Free speech could enter the debate. There is an overarching societal conversation about free speech. We know there are appropriate limits and regulations, especially when children are involved. Many already assert that big tech stifles speech by curating conversations, creating their own rules about who sees what. A current lawsuit alleges government colluded with tech conspired to violate free speech when government agencies encouraged social media companies to take down posts conveying misinformation about COVID-19. It will be interesting to see if big tech characterizes itself as a platform for free speech and entertainment after taking the reins to block some political and other content during the pandemic.

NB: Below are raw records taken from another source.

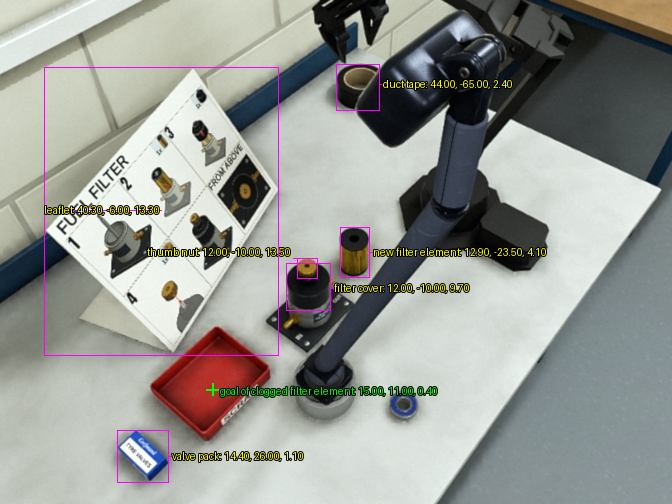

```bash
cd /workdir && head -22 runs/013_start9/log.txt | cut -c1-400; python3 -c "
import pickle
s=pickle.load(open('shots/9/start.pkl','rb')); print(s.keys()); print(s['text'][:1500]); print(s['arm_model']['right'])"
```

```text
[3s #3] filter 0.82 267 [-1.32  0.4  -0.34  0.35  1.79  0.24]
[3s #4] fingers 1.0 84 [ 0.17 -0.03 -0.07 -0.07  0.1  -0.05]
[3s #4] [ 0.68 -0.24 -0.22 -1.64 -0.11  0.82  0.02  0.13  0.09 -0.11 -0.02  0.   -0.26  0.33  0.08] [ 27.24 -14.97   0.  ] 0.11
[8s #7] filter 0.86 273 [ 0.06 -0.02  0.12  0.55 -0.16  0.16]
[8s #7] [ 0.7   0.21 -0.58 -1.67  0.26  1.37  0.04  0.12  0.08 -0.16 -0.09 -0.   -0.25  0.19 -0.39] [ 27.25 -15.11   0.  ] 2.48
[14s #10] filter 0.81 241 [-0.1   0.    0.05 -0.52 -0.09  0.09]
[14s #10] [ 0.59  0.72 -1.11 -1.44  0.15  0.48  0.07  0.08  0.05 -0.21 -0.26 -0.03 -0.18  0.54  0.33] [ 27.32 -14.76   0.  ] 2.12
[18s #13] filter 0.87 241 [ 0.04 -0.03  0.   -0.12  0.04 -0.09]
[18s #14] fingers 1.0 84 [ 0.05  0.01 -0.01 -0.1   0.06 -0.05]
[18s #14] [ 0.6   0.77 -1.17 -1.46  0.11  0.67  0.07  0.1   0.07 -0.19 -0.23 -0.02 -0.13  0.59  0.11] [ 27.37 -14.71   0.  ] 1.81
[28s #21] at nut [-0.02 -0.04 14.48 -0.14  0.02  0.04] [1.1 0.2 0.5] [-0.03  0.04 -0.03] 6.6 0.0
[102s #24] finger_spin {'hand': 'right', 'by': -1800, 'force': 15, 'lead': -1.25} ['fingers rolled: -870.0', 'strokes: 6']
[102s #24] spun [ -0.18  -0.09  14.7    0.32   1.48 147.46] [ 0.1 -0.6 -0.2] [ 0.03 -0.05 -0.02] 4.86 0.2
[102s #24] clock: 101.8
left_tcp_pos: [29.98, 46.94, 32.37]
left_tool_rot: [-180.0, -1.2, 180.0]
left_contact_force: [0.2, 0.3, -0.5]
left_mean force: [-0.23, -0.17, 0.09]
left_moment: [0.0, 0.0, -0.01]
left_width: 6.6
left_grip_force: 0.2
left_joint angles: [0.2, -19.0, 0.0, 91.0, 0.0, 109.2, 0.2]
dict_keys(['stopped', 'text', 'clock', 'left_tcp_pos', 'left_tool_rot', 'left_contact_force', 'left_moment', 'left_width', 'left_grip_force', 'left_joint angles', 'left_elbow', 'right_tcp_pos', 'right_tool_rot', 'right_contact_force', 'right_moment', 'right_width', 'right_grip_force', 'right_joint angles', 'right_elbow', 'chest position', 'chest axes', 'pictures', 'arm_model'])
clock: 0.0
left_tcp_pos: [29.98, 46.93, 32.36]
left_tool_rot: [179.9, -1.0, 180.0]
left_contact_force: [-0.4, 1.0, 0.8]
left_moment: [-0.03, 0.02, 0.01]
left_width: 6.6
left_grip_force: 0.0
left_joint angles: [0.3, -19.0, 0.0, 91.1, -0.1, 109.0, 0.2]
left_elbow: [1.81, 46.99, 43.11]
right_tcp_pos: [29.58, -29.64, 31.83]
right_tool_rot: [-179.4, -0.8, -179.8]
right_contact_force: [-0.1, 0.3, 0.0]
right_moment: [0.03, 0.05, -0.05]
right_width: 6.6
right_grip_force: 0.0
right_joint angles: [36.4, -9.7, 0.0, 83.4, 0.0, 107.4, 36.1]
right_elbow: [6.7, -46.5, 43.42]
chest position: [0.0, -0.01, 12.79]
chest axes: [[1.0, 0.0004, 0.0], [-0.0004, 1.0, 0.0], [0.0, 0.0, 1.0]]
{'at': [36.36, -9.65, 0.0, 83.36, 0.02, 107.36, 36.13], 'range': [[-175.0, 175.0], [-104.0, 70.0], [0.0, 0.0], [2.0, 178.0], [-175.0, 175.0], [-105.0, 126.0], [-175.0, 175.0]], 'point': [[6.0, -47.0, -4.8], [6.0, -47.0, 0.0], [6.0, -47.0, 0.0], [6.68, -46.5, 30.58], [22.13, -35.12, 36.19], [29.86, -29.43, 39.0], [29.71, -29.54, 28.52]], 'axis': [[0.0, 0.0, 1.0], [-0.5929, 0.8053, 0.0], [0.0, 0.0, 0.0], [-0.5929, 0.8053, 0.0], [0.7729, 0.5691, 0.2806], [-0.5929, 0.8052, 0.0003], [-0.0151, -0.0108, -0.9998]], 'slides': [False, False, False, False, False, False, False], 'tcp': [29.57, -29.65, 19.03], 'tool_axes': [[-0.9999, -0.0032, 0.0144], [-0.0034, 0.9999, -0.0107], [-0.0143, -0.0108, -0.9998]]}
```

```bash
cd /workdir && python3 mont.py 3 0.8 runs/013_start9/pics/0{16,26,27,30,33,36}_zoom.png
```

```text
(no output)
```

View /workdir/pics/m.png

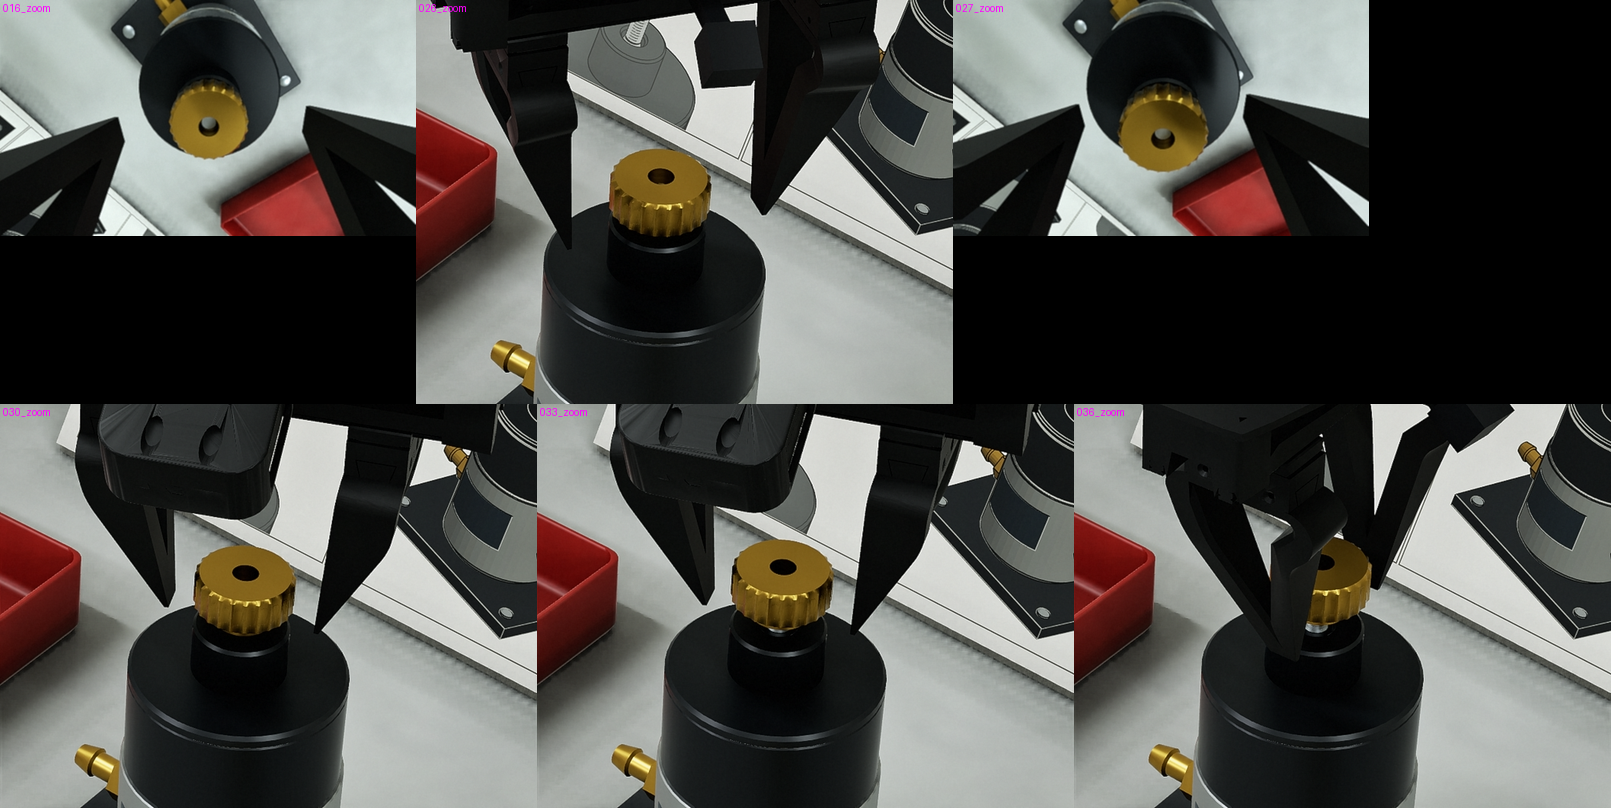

In Gonzalez v. Google, a plaintiff blames Google’s pro-Isis content for the death of a person killed by Isis members in a 2015 Paris attack. The case targets algorithms that recommend content. That case will hash out limitations on the right to recommend content, but tech companies argue a win for the plaintiff could interfere with their right to weed out fraudulent content, and with the overall way the internet works based on algorithms. Many tech companies have commented on the case in support of Google and they point to the potential of a ruling against tech to limit overall speech and content.

Speech is not really the legal issue in the Seattle or the California multi-district case, but it will be interesting to see how free speech might infiltrate the cases and the public discourse about both cases. Will the blame shift from algorithms and reward features that cause addiction to the content itself?